I miei conterranei hanno fama di essere massimi esperti in fatto di sentimenti. Secoli di perizia nell’arte dell’amore distillata nella musica, nel teatro, nella poesia. La passione ribolle nel magma denso del Vesuvio. Non so se sia la verità. Quel che è certo è che i napoletani mantengono certe convinzioni originali su come i sentimenti si declinano. Letteralmente.
Se decidi di convolare a nozze, ad esempio, dalle mie parti ti sentirai chiedere “quando sposi”. I vicini di casa si informeranno presso tua madre su dove sposano sua figlia e suo genero. La riflessività del verbo è un fatto opinabile, un dettaglio che si può trascurare. Forse perché, a ben guardare, quell’impegno eterno alla monogamia ha ben poco di razionale. Se ti sposi, evidentemente, non è che tu stia riflettendo poi tanto.
Il riflessivo ricompare a sorpresa a nozze consumate, nei giorni del puerperio. Se dai alla luce un figlio, infatti, si dirà di te che sei partorita il tale giorno nel tale ospedale. Come se mettere al mondo un bambino facesse in qualche modo rinascere anche sua madre, come se lei si desse la vita di nuovo mentre genera suo figlio. Ogni genitore sa che c’è un fondo di verità in questo, che ogni parto inaugura almeno altre due esistenze – inedite, vergini, nuove – insieme a quella spinta fuori a forza di contrazioni. Ogni madre, in effetti, si partorisce mentre partorisce suo figlio.

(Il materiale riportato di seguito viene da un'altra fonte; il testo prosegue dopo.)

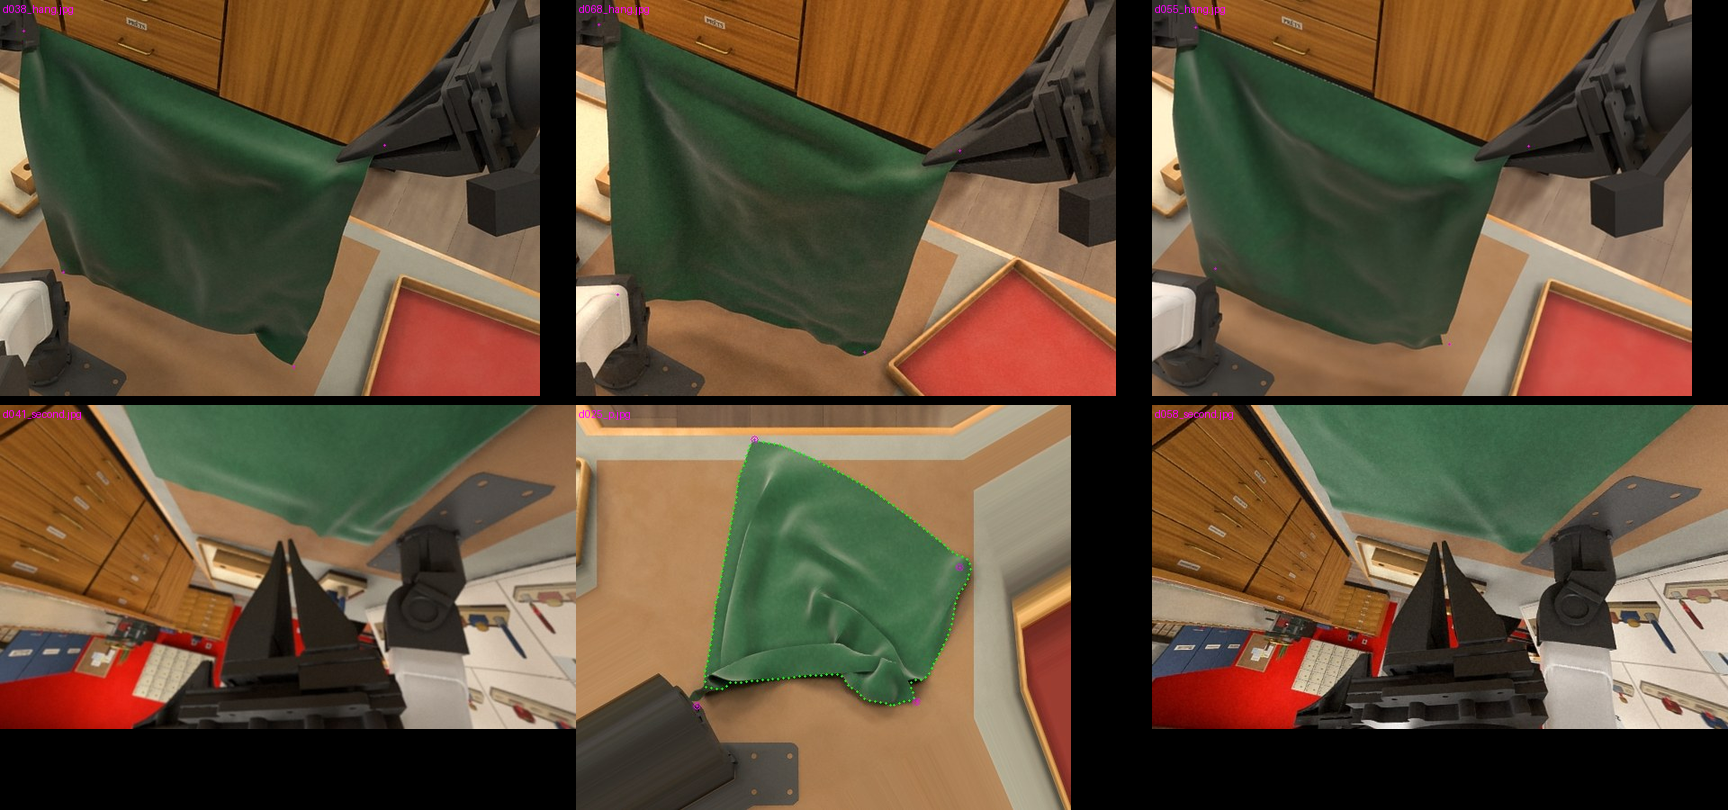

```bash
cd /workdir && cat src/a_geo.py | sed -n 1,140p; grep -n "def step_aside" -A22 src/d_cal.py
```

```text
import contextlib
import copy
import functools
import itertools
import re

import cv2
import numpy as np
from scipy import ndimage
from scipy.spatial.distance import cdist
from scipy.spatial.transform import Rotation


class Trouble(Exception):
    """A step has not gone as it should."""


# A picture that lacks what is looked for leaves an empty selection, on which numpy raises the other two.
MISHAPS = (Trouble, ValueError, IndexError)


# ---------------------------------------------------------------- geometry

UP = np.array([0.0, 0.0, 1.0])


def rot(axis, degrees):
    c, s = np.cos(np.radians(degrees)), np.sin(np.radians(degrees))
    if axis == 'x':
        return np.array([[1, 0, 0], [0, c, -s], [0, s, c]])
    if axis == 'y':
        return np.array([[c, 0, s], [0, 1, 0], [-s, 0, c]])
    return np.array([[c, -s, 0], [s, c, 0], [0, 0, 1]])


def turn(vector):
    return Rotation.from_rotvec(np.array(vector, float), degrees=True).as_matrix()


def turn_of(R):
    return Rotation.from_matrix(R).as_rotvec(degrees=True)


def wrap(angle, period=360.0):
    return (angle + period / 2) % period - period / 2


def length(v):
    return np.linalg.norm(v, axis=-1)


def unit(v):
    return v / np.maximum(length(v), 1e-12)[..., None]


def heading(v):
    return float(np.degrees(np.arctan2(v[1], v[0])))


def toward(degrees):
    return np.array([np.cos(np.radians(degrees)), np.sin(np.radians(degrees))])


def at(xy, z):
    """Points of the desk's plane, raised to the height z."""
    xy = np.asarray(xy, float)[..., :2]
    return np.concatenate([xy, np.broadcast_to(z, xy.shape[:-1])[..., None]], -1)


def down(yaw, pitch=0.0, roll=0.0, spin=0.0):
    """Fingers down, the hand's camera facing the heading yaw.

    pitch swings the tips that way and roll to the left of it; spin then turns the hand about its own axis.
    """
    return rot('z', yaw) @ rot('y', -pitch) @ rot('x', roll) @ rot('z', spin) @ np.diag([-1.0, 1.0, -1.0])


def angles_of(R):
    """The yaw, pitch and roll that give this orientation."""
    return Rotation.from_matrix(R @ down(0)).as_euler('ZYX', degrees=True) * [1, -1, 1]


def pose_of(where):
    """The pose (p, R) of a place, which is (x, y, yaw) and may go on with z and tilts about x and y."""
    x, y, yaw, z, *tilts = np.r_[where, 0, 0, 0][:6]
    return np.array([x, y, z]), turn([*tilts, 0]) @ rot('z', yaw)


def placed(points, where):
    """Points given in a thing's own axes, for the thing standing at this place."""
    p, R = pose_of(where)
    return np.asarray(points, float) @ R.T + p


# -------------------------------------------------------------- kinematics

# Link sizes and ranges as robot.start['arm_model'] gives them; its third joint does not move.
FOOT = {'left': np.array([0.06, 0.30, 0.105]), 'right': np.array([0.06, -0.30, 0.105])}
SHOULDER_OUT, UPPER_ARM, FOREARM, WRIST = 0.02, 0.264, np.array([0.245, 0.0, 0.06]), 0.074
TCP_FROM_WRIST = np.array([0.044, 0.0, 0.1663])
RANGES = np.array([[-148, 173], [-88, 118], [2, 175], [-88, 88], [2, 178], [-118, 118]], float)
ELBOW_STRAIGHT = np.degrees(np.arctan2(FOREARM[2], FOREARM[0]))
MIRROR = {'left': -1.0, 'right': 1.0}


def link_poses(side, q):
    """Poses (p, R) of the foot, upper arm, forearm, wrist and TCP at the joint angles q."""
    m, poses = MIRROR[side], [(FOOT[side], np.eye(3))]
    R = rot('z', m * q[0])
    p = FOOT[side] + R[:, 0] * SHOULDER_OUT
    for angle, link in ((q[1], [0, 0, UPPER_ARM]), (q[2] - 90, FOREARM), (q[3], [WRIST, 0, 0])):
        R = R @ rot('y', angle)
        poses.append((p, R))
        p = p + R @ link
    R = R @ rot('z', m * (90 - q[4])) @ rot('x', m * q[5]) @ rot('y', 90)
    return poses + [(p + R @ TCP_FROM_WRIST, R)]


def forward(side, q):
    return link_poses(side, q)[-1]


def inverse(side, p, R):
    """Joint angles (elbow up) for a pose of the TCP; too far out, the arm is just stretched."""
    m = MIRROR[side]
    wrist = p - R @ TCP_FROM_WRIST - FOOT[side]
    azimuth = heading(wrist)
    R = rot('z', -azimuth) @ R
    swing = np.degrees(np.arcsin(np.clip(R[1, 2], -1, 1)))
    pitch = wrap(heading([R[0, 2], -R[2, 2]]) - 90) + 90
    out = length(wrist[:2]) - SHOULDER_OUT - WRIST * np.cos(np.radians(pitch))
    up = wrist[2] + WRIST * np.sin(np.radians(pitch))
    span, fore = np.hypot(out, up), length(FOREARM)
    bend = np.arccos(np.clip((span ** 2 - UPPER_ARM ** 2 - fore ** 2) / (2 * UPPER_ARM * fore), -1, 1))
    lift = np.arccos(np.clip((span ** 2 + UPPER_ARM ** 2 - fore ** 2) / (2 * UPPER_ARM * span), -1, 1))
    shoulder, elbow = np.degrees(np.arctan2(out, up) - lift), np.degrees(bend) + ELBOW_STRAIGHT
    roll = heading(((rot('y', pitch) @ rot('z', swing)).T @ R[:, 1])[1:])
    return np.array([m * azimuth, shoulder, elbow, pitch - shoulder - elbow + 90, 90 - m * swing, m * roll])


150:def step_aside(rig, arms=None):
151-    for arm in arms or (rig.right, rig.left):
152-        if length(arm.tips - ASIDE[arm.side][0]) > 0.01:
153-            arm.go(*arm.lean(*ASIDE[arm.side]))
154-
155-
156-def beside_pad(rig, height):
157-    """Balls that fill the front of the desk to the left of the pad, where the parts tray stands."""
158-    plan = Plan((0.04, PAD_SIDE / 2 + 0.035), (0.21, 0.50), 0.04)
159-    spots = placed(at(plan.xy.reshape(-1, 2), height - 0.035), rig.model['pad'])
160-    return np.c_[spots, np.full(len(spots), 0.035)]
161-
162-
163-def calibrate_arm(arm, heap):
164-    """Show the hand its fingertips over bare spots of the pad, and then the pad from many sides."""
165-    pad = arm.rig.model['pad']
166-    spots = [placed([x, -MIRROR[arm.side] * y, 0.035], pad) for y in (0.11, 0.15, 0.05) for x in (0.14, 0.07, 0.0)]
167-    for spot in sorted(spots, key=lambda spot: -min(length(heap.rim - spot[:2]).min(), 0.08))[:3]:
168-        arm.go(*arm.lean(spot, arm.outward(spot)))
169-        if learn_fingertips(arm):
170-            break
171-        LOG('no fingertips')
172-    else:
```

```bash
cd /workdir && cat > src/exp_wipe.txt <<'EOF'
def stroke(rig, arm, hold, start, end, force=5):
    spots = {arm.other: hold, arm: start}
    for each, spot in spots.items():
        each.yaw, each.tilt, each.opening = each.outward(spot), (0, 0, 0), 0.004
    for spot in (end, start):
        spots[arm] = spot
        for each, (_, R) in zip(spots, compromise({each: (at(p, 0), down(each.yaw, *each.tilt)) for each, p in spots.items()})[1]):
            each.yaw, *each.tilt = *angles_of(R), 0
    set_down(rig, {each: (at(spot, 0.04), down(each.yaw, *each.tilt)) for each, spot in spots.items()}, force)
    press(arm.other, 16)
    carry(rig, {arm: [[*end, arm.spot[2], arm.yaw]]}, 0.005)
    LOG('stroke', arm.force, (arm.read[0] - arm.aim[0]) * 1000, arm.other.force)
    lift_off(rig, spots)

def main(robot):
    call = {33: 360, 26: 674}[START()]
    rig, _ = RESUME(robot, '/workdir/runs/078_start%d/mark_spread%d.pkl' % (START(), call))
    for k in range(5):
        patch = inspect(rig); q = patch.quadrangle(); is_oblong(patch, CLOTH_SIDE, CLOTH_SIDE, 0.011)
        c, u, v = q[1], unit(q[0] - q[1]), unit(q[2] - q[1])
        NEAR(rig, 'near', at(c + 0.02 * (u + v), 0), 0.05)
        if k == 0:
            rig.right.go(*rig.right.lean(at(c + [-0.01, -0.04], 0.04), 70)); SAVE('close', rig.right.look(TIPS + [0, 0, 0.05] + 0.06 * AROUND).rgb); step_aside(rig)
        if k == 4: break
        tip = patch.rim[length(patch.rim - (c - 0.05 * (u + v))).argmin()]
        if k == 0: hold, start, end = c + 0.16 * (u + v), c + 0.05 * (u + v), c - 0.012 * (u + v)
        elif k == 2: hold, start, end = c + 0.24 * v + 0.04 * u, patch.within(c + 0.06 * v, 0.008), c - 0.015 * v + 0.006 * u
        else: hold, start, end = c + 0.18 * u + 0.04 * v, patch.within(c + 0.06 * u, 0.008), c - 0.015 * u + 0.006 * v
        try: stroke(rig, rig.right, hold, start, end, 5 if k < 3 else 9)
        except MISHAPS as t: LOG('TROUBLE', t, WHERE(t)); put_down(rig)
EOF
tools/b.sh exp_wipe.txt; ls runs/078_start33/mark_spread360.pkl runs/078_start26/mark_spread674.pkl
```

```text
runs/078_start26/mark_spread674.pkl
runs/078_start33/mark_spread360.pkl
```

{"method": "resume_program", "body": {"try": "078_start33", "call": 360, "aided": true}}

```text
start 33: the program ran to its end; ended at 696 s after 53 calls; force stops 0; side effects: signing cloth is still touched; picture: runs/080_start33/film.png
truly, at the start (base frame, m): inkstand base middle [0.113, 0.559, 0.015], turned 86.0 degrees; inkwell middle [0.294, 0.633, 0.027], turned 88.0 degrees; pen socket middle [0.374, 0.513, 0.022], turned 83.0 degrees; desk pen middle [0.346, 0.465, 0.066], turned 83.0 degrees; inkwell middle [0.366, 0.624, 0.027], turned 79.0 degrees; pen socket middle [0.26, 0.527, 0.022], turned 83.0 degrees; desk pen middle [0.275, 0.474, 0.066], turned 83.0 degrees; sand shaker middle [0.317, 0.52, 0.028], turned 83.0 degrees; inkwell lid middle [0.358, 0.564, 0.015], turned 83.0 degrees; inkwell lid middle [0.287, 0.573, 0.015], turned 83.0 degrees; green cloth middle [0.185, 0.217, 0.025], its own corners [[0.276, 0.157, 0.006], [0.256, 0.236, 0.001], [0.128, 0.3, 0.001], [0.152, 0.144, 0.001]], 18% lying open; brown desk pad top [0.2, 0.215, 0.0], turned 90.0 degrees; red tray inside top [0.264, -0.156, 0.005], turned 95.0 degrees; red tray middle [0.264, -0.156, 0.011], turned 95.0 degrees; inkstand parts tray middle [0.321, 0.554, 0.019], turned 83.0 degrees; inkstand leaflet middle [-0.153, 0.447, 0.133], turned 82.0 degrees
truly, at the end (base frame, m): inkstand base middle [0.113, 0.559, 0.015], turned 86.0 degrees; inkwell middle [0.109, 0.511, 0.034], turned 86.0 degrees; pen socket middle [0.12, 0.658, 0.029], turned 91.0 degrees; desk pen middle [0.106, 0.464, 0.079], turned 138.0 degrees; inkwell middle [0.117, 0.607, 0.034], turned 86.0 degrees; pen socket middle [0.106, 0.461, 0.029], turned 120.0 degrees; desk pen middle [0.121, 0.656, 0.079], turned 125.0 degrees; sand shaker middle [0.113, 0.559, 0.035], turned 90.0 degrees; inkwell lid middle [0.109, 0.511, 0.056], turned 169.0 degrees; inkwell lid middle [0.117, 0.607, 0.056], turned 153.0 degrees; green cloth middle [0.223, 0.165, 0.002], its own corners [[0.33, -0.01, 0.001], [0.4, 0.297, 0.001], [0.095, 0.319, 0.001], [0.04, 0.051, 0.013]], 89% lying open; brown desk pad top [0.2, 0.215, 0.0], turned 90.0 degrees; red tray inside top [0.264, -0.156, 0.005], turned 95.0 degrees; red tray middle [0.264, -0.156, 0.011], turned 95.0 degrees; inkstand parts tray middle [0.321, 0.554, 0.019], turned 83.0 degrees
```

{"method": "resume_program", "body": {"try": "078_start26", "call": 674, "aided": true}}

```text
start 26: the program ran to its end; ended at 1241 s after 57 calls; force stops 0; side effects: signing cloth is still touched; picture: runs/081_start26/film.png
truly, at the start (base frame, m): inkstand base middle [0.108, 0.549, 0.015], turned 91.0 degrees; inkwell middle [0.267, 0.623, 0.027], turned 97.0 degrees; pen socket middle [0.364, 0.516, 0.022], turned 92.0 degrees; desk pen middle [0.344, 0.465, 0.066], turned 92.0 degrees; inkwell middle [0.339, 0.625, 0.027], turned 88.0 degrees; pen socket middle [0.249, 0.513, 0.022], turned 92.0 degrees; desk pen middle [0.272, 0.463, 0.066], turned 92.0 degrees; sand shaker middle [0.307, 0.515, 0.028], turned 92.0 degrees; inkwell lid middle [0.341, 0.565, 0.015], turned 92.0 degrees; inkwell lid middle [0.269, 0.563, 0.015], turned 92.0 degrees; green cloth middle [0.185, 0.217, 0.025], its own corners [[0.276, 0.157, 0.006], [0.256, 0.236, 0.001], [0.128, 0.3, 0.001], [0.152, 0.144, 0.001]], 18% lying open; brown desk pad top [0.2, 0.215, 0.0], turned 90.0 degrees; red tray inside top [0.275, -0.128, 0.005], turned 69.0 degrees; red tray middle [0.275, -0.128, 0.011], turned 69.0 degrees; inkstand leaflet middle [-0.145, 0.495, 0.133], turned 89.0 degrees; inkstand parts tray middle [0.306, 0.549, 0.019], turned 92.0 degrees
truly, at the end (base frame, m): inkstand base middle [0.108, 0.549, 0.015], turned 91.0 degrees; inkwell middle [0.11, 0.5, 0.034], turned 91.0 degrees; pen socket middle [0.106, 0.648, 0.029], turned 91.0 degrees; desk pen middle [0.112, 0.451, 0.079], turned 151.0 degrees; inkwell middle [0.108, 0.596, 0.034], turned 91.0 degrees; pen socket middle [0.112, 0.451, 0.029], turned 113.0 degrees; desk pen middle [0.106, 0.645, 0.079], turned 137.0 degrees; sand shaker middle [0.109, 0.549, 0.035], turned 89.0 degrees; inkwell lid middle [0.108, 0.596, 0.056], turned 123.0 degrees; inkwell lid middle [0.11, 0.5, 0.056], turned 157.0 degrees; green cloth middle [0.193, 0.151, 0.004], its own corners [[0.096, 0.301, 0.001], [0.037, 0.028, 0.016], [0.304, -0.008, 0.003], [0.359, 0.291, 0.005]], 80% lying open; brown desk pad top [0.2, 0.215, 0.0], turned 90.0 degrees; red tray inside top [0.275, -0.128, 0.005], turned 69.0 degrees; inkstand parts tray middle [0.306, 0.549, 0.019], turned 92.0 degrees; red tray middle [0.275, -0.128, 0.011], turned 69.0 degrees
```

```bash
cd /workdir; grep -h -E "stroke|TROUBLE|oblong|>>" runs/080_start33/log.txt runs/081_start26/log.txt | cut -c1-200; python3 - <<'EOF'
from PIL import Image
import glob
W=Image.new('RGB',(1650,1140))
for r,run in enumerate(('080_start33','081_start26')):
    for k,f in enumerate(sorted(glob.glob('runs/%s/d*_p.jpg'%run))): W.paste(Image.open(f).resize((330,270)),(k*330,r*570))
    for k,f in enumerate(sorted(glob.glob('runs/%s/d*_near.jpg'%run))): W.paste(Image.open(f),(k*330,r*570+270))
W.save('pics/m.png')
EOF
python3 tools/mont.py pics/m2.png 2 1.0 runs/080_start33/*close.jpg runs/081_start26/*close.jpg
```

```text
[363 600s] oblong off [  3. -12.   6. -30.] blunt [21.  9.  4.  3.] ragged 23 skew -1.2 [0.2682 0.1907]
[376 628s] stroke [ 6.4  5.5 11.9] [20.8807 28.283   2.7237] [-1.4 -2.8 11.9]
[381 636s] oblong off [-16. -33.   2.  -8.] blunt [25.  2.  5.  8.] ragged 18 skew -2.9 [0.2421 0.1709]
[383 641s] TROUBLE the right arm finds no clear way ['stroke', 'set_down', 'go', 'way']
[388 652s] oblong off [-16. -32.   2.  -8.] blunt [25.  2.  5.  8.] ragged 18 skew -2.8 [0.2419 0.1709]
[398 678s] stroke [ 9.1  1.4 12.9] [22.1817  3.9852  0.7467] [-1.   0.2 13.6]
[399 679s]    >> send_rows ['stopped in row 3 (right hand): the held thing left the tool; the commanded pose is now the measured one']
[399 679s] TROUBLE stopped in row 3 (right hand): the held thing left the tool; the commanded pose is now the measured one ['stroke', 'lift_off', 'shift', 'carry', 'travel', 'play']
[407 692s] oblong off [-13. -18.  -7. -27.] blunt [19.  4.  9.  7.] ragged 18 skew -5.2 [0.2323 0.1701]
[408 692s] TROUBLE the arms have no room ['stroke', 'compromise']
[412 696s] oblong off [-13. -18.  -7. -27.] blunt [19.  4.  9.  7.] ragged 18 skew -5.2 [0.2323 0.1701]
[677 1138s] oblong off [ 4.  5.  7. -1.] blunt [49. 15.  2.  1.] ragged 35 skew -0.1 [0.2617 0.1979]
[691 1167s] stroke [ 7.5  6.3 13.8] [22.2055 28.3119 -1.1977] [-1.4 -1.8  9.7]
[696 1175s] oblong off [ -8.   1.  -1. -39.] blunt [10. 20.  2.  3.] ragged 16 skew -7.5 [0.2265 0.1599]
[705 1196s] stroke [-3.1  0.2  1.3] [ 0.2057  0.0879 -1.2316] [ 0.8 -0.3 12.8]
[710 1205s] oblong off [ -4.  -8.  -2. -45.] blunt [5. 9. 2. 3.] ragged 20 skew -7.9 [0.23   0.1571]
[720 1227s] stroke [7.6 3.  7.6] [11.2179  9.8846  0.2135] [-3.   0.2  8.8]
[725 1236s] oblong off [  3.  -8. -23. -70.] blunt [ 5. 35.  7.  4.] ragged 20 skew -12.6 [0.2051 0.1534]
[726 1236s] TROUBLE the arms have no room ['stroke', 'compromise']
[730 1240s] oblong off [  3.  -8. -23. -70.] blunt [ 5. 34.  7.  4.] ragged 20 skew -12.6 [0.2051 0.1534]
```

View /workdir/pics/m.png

E mentre il tuo bambino cresce, il tuo amore per lui si fa transitivo anche quando nel resto del mondo non lo sarebbe. Appena il neonato inizia a interagire, a riconoscerti, tutti ti invitano a giocarlo. “Gioca tua sorella”, si raccomanda al fratello maggiore per invogliarlo a interessarsi a quella piccola intrusa. Per insegnargli a volerle bene. Da protagonista attivo di un’azione, il bambino ne diviene oggetto, l’interesse si concentra su di lui a prescindere dal suo ruolo e dalla sua volontà. La responsabilità resta tutta ai grandi. A Napoli non si gioca con i bambini, si giocano i bambini.
Perché per i napoletani, forse, l’essenza dell’amore sta proprio in questo. La passione che, qualche volta, sovrasta il raziocinio, l’istinto che annichilisce la riflessività. L’amore che partorisce, che restituisce a vita nuova prima di tutto chi lo prova. E poi, soprattutto, l’amato che diviene oggetto di un interesse assoluto e talvolta unidirezionale. Magari eccessivo, ogni tanto, inopportuno e soffocante, addirittura. Incontenibile come lava, duro come lapillo. Corrosivo come acqua salata e poroso come il tufo giallo.
L’amore, a questa latitudine, è sempre transitivo.